XI
That was the legislature which elected John M. Palmer to the United States Senate from Illinois. The election was accomplished only after a memorable deadlock of two months in which the Democrats of the general assembly stood so nobly, shoulder to shoulder, that they were called “The Immortal 101.” When they were finally reënforced by the votes of two members elected as representatives of the Farmers’ Alliance, and elected their man, they had a gold medal struck to commemorate their own heroism. They were not, perhaps, exactly immortal, but they did stand for their principles so stanchly that when they came to celebrate their victory, some of their orators compared them to those other immortals who held Thermopylæ.
Their principle was the popular election of United States senators, and they had a fine exemplar of democracy in their candidate. He had been nominated by a state convention, as had Lincoln, whom General Palmer had known intimately and had supported both for senator and president. He was the last of those great figures of Illinois whom the times immediately preceding the Civil War had so abundantly brought forth. He had commanded an army corps, he had been governor of his state, and in 1872 a presidential possibility in the Republican party. But he had turned to the Democrats, andafter he became their senator, the first Illinois had known since Douglas, he became a presidential possibility in the Democratic party; that was in 1892, and whatever chances he had he destroyed himself by coming on from Washington and declaring for Grover Cleveland.

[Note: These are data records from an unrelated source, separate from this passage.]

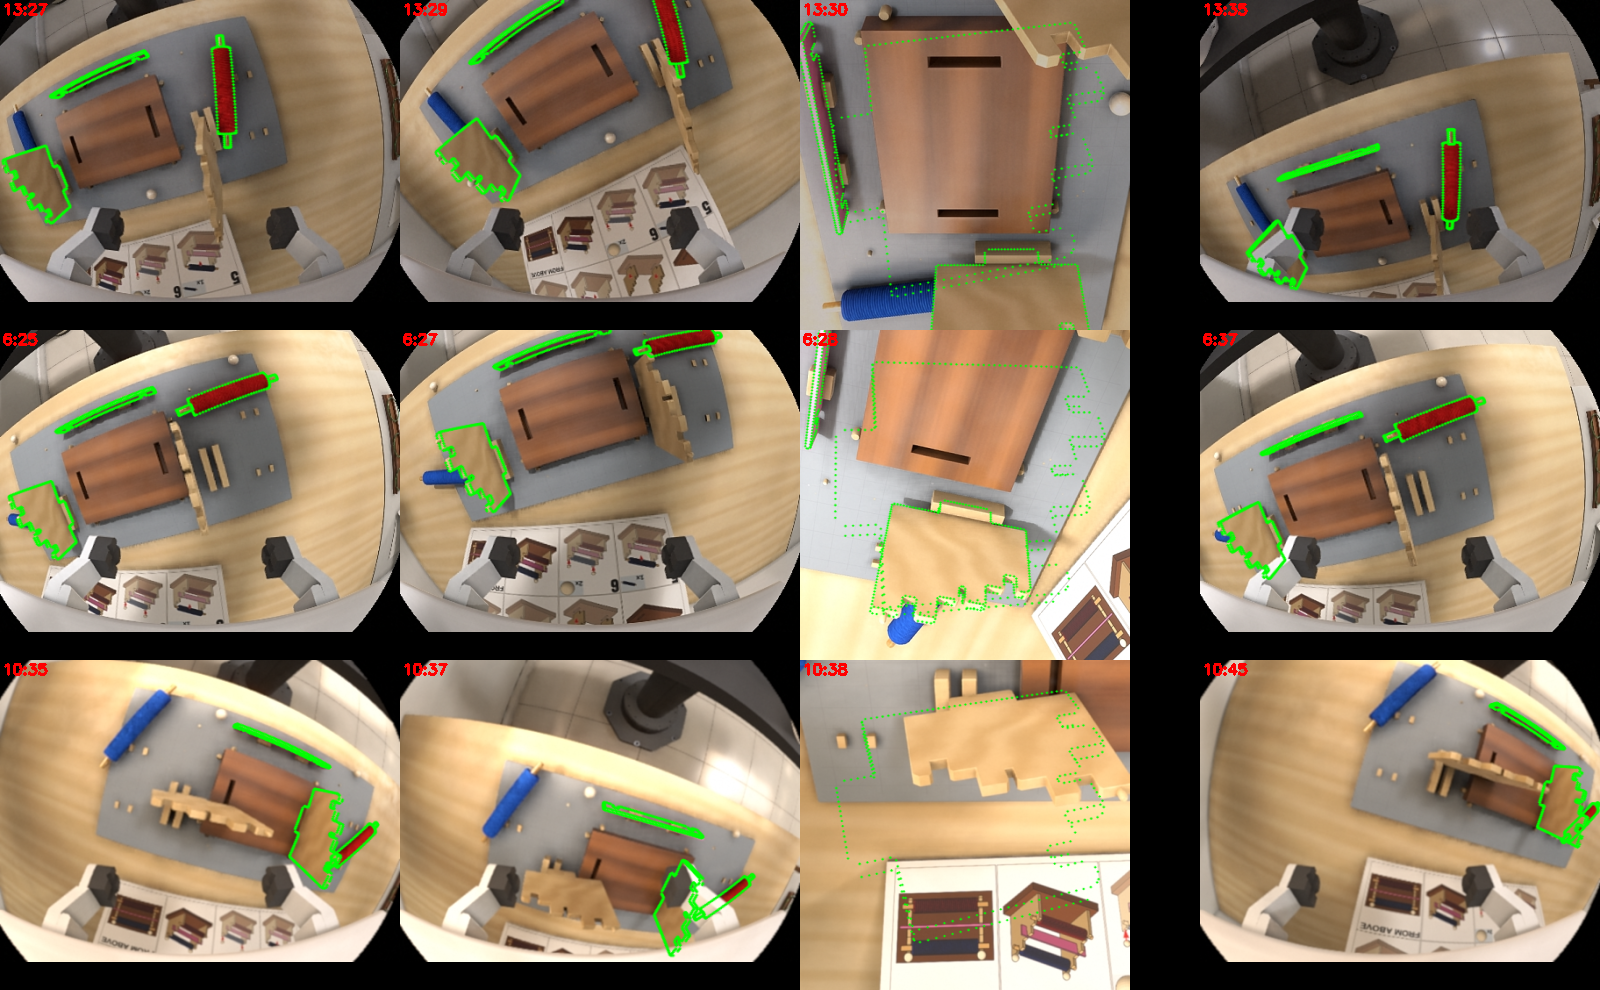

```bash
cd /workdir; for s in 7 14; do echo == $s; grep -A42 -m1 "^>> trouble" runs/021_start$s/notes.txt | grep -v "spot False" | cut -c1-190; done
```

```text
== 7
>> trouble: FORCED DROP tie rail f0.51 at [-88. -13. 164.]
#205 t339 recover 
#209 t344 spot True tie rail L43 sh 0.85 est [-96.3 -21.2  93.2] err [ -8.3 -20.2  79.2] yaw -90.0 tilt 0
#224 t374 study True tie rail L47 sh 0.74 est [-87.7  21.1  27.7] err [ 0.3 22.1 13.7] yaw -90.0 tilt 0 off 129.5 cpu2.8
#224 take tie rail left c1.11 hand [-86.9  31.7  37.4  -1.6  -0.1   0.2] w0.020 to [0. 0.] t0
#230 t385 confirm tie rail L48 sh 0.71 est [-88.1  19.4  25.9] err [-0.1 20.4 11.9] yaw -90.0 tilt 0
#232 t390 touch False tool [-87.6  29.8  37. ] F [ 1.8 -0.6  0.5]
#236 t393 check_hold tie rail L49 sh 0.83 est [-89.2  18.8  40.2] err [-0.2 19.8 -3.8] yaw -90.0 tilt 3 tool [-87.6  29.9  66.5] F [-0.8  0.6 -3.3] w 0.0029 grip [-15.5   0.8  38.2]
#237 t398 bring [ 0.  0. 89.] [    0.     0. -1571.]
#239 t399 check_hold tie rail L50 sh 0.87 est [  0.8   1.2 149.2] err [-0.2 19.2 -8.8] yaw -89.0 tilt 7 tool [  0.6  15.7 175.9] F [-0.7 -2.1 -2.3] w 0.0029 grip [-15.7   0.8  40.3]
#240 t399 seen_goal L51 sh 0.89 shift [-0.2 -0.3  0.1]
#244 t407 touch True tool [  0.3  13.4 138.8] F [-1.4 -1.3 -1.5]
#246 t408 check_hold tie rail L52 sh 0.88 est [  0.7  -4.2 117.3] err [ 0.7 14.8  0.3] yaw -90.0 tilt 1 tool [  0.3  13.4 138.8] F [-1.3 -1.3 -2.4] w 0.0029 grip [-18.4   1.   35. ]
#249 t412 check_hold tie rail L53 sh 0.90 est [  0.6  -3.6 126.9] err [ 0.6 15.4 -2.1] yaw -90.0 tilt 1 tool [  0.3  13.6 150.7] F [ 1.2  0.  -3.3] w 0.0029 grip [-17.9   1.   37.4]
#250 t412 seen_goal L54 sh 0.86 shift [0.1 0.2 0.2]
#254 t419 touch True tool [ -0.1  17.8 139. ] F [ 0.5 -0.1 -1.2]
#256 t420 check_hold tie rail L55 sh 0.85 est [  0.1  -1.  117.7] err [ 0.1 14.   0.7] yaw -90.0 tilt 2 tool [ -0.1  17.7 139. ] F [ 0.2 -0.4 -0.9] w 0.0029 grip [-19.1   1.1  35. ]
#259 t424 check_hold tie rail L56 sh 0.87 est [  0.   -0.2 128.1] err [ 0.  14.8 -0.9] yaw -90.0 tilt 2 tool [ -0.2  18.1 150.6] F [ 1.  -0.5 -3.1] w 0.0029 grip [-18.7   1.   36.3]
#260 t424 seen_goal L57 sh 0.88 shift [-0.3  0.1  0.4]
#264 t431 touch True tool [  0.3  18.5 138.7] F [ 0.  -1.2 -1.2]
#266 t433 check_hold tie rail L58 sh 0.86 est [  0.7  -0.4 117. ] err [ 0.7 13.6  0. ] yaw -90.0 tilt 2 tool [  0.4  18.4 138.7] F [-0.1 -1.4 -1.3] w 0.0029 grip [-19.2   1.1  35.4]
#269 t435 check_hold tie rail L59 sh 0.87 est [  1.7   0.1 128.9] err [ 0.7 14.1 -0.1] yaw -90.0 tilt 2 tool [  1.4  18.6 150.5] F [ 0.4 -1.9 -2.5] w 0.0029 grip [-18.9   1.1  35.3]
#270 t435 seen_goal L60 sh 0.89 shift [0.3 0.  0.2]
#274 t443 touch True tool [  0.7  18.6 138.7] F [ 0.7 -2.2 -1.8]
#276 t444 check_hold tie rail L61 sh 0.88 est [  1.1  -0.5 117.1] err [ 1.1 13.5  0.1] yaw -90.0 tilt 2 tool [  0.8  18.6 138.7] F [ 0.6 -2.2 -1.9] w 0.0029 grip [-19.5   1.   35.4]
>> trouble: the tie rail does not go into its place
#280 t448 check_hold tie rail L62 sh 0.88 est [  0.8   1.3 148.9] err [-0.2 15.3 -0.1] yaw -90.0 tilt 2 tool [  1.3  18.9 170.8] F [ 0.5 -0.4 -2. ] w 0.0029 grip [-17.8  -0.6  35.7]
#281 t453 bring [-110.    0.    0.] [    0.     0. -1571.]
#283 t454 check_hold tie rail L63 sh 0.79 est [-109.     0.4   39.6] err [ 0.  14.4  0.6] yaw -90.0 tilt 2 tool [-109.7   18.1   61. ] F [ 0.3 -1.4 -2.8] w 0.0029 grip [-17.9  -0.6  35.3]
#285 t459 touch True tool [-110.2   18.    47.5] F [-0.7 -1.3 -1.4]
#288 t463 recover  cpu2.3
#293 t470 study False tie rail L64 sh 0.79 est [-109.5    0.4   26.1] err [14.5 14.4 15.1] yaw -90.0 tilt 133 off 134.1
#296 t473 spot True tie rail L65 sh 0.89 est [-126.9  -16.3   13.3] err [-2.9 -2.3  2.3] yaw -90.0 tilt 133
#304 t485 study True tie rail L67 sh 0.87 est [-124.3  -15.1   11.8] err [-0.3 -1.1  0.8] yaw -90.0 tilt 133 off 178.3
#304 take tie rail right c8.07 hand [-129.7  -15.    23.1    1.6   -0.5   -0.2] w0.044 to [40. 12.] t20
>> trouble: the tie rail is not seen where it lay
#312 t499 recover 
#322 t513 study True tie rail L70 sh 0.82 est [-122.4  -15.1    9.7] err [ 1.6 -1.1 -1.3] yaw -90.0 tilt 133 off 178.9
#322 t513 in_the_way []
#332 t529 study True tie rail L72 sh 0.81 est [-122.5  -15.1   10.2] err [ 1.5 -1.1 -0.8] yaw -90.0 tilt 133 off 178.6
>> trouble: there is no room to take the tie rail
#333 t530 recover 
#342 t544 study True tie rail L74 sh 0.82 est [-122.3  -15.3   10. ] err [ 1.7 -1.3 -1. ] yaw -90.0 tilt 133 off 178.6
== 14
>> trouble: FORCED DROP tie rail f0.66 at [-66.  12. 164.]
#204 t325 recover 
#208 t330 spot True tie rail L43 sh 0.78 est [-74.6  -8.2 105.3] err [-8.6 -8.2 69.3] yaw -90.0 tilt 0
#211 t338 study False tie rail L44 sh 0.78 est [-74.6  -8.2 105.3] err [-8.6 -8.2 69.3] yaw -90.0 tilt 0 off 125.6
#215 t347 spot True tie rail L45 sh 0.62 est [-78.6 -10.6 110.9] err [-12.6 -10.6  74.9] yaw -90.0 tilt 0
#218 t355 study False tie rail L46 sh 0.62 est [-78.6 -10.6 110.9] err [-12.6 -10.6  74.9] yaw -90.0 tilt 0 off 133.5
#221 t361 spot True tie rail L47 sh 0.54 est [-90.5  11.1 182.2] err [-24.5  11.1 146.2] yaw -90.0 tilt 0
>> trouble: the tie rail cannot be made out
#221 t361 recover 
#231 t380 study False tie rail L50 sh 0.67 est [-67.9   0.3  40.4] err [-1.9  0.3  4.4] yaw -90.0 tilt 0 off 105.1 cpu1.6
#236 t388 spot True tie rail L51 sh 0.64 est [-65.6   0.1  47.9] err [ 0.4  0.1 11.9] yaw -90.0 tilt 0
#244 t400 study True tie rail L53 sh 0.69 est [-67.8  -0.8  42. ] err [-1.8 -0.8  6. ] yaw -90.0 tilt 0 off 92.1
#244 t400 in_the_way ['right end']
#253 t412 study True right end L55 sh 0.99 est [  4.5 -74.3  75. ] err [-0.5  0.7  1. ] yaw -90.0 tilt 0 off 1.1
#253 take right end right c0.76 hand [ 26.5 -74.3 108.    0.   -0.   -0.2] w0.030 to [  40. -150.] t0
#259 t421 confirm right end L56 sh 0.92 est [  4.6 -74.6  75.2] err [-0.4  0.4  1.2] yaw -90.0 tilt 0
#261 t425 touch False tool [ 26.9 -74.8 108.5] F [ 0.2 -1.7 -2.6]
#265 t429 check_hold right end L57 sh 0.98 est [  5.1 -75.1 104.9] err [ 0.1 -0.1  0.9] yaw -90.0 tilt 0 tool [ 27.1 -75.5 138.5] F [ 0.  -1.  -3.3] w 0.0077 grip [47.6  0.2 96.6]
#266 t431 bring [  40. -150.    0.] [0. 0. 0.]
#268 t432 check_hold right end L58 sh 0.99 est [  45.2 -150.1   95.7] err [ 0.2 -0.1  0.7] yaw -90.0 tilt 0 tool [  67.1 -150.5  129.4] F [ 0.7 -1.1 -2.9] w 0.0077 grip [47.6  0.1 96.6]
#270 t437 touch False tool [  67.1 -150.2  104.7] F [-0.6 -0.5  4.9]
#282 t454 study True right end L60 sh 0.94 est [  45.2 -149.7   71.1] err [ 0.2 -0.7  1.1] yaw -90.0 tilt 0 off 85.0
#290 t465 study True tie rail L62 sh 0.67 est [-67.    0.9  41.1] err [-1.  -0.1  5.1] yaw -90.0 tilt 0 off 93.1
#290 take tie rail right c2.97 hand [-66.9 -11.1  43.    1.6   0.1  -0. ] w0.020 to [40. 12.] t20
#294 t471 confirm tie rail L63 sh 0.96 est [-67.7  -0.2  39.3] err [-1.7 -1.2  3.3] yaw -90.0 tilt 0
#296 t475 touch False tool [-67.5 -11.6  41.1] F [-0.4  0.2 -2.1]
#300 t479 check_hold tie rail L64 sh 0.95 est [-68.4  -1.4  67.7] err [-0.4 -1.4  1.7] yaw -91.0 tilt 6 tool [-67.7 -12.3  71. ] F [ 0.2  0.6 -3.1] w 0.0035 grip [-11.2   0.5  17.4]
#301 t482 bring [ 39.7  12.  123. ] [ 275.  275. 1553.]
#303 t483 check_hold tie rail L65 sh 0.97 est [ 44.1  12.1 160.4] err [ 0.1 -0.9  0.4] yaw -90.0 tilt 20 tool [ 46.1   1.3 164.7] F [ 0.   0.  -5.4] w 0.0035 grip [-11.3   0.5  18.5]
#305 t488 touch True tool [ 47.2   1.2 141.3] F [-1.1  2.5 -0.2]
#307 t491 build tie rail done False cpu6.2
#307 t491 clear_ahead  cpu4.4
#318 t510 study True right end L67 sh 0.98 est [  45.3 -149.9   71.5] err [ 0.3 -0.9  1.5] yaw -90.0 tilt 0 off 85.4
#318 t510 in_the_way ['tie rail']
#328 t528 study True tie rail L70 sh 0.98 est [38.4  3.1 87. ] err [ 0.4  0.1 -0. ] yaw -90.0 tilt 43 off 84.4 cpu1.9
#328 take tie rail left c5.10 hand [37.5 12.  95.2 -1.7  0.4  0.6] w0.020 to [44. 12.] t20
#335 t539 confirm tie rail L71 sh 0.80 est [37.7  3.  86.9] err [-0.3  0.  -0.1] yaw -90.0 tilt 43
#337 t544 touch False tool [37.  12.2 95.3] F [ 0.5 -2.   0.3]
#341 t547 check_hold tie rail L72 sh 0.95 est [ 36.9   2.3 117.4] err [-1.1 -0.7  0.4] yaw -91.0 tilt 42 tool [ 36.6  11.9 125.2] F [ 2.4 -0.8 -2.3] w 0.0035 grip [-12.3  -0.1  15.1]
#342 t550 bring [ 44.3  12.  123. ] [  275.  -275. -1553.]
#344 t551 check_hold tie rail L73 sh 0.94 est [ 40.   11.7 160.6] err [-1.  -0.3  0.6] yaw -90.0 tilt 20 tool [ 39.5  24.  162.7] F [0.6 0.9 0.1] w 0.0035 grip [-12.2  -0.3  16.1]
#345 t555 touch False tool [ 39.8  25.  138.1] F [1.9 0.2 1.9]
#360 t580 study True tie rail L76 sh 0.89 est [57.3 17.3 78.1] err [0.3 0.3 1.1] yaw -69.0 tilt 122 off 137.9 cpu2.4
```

Four years later he was nominated for the presidency by the conservative faction of his party. He told me, when I was finishing my law studies under him, that he had never lost anything politically by bolting any of the several parties he had been in, but had usually gained in self respect by doing so; and if to the politician his whole career presented inconsistencies, to the man of principle he must seem wholly consistent and sincere. Certain it is that he followed that inward spirit which alone can guide a man through the perplexities of life, and so the principle with him came ever before the party.
He was a simple man with simple tastes, and his very simplicity was an element of that dignity which seemed to belong to other times than ours. The familiar figure of him along the quiet streets of Springfield was pleasing to men and to children alike; he would go along erectly and slowly under his great broad hat, a striking figure with his plentiful white hair, his closely trimmed chin whiskers, the broad, smoothly shaven upper lip distinguishing a countenance that was of a type associated with the earlier ideals of the republic, and the market basket he carried on his arm helped this effect. At home he was delightful; he had a viol, and used to play it, if there were not too many about to hear him, and ifhe were alone, sing a few staves of old songs, like “Darling Nelly Gray,” and “Rosie Lee, Courting Down in Tennessee,” and some of the old tunes he had learned in Kentucky as a boy. He liked poetry, if it were not of the introspective modern mood, and while I have heard of such extraordinary characters, I never believed the stories of their endurance, until I was able to discover in him one man who actually did read Sir Walter Scott’s novels through every year. For the most part he had some member of his family read them to him, and he found in them the naïve pleasure of a child. I used to think I would remember the things he was always saying, and the stories he was always telling about Lincoln or Douglas or Grant, but I never could keep note-books and the more imposing sayings have departed. Yet there flashes before the memory with the detail of a cinematograph that scene of a winter’s evening when I entered the big living-room in his home and there found him with his wife before the great open fire. She was reading aloud to him from “Ivanhoe.”
“Come in, Mr. Brand,” he always addressed me by prefixing “Mr.” to my Christian name. “Come in,” he called in his hearty voice. “We are just storming a castle.”
He lived on to the century’s end, with a sort of gusto in life that never failed, I think, until that day when he attended the funeral of the last of his old contemporaries, General John M. McClernand, that fierce old warrior who had quarreled with Grant and lived on in Springfield until he could fight no more with anyone. Senator Palmer came home fromhis funeral amused by the fact that McClernand had been buried in the full uniform of a major-general, which he had not worn, I suppose, since Vicksburg. When some member of Senator Palmer’s household asked him if he should like to be buried in his uniform, he shook his head against it, but added:
“It was all right for Mac; it was like him.”
But the end was in his thoughts; Oglesby was gone, and now McClernand as the last of the men with whom he had fought in the great crisis, and he went, pretty soon after that, himself. He had participated in two great revolutionary epochs of his nation, going through the one and penetrating though not so far into the second, a long span of life and experience.
It was perhaps natural that he should not have divined the implications of the second phase as clearly as he did those of the first; and though he had helped to inaugurate the new movement, the latest urge toward democracy in this land, he could not go so far. He was young in ’56 and old in ’96, and as we grow old we grow conservative, whether we would or not, and much, I suppose, in the same way.